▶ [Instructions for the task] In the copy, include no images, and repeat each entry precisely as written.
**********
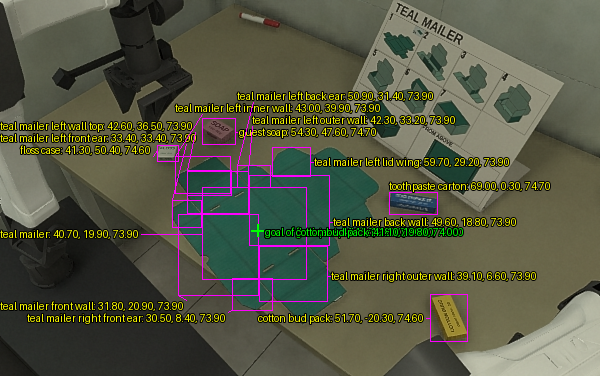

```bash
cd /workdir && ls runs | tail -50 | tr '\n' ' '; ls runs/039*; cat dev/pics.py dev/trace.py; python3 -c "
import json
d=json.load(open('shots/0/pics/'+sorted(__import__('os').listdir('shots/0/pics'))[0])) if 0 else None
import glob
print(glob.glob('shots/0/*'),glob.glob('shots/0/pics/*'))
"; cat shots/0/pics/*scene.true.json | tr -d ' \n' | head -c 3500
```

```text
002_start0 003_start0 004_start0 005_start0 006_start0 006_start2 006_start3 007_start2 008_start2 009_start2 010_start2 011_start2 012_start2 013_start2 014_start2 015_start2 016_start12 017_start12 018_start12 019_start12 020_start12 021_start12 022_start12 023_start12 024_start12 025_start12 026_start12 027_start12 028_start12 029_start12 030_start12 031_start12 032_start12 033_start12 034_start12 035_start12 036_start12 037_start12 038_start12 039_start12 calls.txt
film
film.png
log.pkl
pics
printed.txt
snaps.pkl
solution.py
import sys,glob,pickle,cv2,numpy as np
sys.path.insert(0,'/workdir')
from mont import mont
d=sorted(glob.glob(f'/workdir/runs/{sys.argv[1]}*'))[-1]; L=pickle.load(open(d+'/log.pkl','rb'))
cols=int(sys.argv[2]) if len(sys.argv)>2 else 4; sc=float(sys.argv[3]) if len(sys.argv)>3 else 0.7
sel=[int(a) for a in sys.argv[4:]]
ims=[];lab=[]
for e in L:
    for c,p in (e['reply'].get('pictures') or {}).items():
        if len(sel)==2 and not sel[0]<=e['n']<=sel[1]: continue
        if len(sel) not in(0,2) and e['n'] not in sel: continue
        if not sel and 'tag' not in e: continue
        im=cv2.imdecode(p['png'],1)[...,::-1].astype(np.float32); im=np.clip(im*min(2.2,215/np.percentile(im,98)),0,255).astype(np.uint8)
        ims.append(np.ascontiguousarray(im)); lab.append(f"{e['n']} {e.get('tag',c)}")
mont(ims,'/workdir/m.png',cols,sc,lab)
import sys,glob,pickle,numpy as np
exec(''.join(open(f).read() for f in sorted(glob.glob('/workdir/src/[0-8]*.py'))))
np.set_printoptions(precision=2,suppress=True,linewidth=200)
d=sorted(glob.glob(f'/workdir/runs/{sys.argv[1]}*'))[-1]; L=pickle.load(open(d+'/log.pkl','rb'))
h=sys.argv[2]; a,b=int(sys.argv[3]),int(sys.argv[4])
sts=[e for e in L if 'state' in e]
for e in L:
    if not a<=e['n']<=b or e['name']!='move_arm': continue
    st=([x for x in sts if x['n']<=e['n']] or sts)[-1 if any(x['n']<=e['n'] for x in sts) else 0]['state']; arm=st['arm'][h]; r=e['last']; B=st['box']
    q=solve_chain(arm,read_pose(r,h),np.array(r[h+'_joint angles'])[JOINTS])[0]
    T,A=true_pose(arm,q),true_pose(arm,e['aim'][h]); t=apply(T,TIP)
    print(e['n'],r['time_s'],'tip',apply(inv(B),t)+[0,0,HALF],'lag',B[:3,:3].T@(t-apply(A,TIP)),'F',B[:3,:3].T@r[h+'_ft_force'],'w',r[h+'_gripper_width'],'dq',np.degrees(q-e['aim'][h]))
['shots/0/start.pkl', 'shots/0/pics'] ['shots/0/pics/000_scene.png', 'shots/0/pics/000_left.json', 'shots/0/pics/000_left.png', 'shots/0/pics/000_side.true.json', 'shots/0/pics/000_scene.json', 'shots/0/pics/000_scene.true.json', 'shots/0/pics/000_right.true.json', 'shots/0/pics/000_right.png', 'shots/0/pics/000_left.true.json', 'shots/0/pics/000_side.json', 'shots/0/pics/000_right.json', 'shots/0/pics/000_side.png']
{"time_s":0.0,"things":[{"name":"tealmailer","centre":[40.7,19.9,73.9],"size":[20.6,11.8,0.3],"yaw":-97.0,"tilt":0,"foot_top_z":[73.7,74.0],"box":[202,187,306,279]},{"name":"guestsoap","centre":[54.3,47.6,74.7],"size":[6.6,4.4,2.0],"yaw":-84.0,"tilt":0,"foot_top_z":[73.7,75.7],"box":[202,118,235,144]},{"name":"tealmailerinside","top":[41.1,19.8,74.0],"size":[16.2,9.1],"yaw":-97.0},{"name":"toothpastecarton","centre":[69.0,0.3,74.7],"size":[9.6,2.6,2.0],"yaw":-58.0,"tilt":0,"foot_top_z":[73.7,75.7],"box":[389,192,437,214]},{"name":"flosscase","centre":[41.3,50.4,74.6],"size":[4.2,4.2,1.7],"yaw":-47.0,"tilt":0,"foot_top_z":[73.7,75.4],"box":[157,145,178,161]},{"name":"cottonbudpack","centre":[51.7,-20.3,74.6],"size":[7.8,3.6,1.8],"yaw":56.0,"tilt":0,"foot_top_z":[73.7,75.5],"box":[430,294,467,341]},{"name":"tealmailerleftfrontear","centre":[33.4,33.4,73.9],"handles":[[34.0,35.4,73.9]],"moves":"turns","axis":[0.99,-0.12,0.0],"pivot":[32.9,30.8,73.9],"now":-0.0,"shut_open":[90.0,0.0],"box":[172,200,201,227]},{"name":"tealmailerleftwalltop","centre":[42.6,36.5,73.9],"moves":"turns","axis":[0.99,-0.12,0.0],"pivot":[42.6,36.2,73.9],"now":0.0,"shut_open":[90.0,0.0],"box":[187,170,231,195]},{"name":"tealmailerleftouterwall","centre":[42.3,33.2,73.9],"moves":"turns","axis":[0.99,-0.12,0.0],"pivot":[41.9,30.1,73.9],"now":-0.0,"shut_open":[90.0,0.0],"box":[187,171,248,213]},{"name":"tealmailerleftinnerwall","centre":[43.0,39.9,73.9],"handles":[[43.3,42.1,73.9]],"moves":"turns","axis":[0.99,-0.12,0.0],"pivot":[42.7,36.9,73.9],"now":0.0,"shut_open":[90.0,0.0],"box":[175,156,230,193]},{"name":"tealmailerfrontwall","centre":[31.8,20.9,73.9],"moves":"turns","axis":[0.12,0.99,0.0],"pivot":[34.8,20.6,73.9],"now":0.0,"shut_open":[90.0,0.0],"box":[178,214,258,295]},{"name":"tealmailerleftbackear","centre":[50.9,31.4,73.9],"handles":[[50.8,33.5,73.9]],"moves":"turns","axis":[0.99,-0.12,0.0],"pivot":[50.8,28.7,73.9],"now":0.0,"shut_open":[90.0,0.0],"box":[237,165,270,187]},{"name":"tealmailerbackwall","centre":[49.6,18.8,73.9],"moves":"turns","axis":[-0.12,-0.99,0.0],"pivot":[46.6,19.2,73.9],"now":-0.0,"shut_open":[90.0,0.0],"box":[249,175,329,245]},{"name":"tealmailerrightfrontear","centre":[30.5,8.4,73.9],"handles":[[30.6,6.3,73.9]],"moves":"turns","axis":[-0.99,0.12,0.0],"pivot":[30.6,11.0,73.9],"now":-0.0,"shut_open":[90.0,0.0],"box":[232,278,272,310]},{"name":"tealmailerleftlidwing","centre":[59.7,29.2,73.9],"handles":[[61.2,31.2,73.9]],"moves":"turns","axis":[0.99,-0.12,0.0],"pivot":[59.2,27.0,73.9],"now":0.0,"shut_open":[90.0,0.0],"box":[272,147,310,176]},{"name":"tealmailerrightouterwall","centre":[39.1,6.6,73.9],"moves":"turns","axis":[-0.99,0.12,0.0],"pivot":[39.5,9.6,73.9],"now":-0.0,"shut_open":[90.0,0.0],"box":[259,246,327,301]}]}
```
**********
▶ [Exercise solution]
```bash
cd /workdir && ls runs | tail -50 | tr '\n' ' '; ls runs/039*; cat dev/pics.py dev/trace.py; python3 -c "
import json
d=json.load(open('shots/0/pics/'+sorted(__import__('os').listdir('shots/0/pics'))[0])) if 0 else None
import glob
print(glob.glob('shots/0/*'),glob.glob('shots/0/pics/*'))
"; cat shots/0/pics/*scene.true.json | tr -d ' \n' | head -c 3500
```

```text
002_start0 003_start0 004_start0 005_start0 006_start0 006_start2 006_start3 007_start2 008_start2 009_start2 010_start2 011_start2 012_start2 013_start2 014_start2 015_start2 016_start12 017_start12 018_start12 019_start12 020_start12 021_start12 022_start12 023_start12 024_start12 025_start12 026_start12 027_start12 028_start12 029_start12 030_start12 031_start12 032_start12 033_start12 034_start12 035_start12 036_start12 037_start12 038_start12 039_start12 calls.txt
film
film.png
log.pkl
pics
printed.txt
snaps.pkl
solution.py
import sys,glob,pickle,cv2,numpy as np
sys.path.insert(0,'/workdir')
from mont import mont
d=sorted(glob.glob(f'/workdir/runs/{sys.argv[1]}*'))[-1]; L=pickle.load(open(d+'/log.pkl','rb'))
cols=int(sys.argv[2]) if len(sys.argv)>2 else 4; sc=float(sys.argv[3]) if len(sys.argv)>3 else 0.7
sel=[int(a) for a in sys.argv[4:]]
ims=[];lab=[]
for e in L:
    for c,p in (e['reply'].get('pictures') or {}).items():
        if len(sel)==2 and not sel[0]<=e['n']<=sel[1]: continue
        if len(sel) not in(0,2) and e['n'] not in sel: continue
        if not sel and 'tag' not in e: continue
        im=cv2.imdecode(p['png'],1)[...,::-1].astype(np.float32); im=np.clip(im*min(2.2,215/np.percentile(im,98)),0,255).astype(np.uint8)
        ims.append(np.ascontiguousarray(im)); lab.append(f"{e['n']} {e.get('tag',c)}")
mont(ims,'/workdir/m.png',cols,sc,lab)
import sys,glob,pickle,numpy as np
exec(''.join(open(f).read() for f in sorted(glob.glob('/workdir/src/[0-8]*.py'))))
np.set_printoptions(precision=2,suppress=True,linewidth=200)
d=sorted(glob.glob(f'/workdir/runs/{sys.argv[1]}*'))[-1]; L=pickle.load(open(d+'/log.pkl','rb'))
h=sys.argv[2]; a,b=int(sys.argv[3]),int(sys.argv[4])
sts=[e for e in L if 'state' in e]
for e in L:
    if not a<=e['n']<=b or e['name']!='move_arm': continue
    st=([x for x in sts if x['n']<=e['n']] or sts)[-1 if any(x['n']<=e['n'] for x in sts) else 0]['state']; arm=st['arm'][h]; r=e['last']; B=st['box']
    q=solve_chain(arm,read_pose(r,h),np.array(r[h+'_joint angles'])[JOINTS])[0]
    T,A=true_pose(arm,q),true_pose(arm,e['aim'][h]); t=apply(T,TIP)
    print(e['n'],r['time_s'],'tip',apply(inv(B),t)+[0,0,HALF],'lag',B[:3,:3].T@(t-apply(A,TIP)),'F',B[:3,:3].T@r[h+'_ft_force'],'w',r[h+'_gripper_width'],'dq',np.degrees(q-e['aim'][h]))
['shots/0/start.pkl', 'shots/0/pics'] ['shots/0/pics/000_scene.png', 'shots/0/pics/000_left.json', 'shots/0/pics/000_left.png', 'shots/0/pics/000_side.true.json', 'shots/0/pics/000_scene.json', 'shots/0/pics/000_scene.true.json', 'shots/0/pics/000_right.true.json', 'shots/0/pics/000_right.png', 'shots/0/pics/000_left.true.json', 'shots/0/pics/000_side.json', 'shots/0/pics/000_right.json', 'shots/0/pics/000_side.png']
{"time_s":0.0,"things":[{"name":"tealmailer","centre":[40.7,19.9,73.9],"size":[20.6,11.8,0.3],"yaw":-97.0,"tilt":0,"foot_top_z":[73.7,74.0],"box":[202,187,306,279]},{"name":"guestsoap","centre":[54.3,47.6,74.7],"size":[6.6,4.4,2.0],"yaw":-84.0,"tilt":0,"foot_top_z":[73.7,75.7],"box":[202,118,235,144]},{"name":"tealmailerinside","top":[41.1,19.8,74.0],"size":[16.2,9.1],"yaw":-97.0},{"name":"toothpastecarton","centre":[69.0,0.3,74.7],"size":[9.6,2.6,2.0],"yaw":-58.0,"tilt":0,"foot_top_z":[73.7,75.7],"box":[389,192,437,214]},{"name":"flosscase","centre":[41.3,50.4,74.6],"size":[4.2,4.2,1.7],"yaw":-47.0,"tilt":0,"foot_top_z":[73.7,75.4],"box":[157,145,178,161]},{"name":"cottonbudpack","centre":[51.7,-20.3,74.6],"size":[7.8,3.6,1.8],"yaw":56.0,"tilt":0,"foot_top_z":[73.7,75.5],"box":[430,294,467,341]},{"name":"tealmailerleftfrontear","centre":[33.4,33.4,73.9],"handles":[[34.0,35.4,73.9]],"moves":"turns","axis":[0.99,-0.12,0.0],"pivot":[32.9,30.8,73.9],"now":-0.0,"shut_open":[90.0,0.0],"box":[172,200,201,227]},{"name":"tealmailerleftwalltop","centre":[42.6,36.5,73.9],"moves":"turns","axis":[0.99,-0.12,0.0],"pivot":[42.6,36.2,73.9],"now":0.0,"shut_open":[90.0,0.0],"box":[187,170,231,195]},{"name":"tealmailerleftouterwall","centre":[42.3,33.2,73.9],"moves":"turns","axis":[0.99,-0.12,0.0],"pivot":[41.9,30.1,73.9],"now":-0.0,"shut_open":[90.0,0.0],"box":[187,171,248,213]},{"name":"tealmailerleftinnerwall","centre":[43.0,39.9,73.9],"handles":[[43.3,42.1,73.9]],"moves":"turns","axis":[0.99,-0.12,0.0],"pivot":[42.7,36.9,73.9],"now":0.0,"shut_open":[90.0,0.0],"box":[175,156,230,193]},{"name":"tealmailerfrontwall","centre":[31.8,20.9,73.9],"moves":"turns","axis":[0.12,0.99,0.0],"pivot":[34.8,20.6,73.9],"now":0.0,"shut_open":[90.0,0.0],"box":[178,214,258,295]},{"name":"tealmailerleftbackear","centre":[50.9,31.4,73.9],"handles":[[50.8,33.5,73.9]],"moves":"turns","axis":[0.99,-0.12,0.0],"pivot":[50.8,28.7,73.9],"now":0.0,"shut_open":[90.0,0.0],"box":[237,165,270,187]},{"name":"tealmailerbackwall","centre":[49.6,18.8,73.9],"moves":"turns","axis":[-0.12,-0.99,0.0],"pivot":[46.6,19.2,73.9],"now":-0.0,"shut_open":[90.0,0.0],"box":[249,175,329,245]},{"name":"tealmailerrightfrontear","centre":[30.5,8.4,73.9],"handles":[[30.6,6.3,73.9]],"moves":"turns","axis":[-0.99,0.12,0.0],"pivot":[30.6,11.0,73.9],"now":-0.0,"shut_open":[90.0,0.0],"box":[232,278,272,310]},{"name":"tealmailerleftlidwing","centre":[59.7,29.2,73.9],"handles":[[61.2,31.2,73.9]],"moves":"turns","axis":[0.99,-0.12,0.0],"pivot":[59.2,27.0,73.9],"now":0.0,"shut_open":[90.0,0.0],"box":[272,147,310,176]},{"name":"tealmailerrightouterwall","centre":[39.1,6.6,73.9],"moves":"turns","axis":[-0.99,0.12,0.0],"pivot":[39.5,9.6,73.9],"now":-0.0,"shut_open":[90.0,0.0],"box":[259,246,327,301]}]}
```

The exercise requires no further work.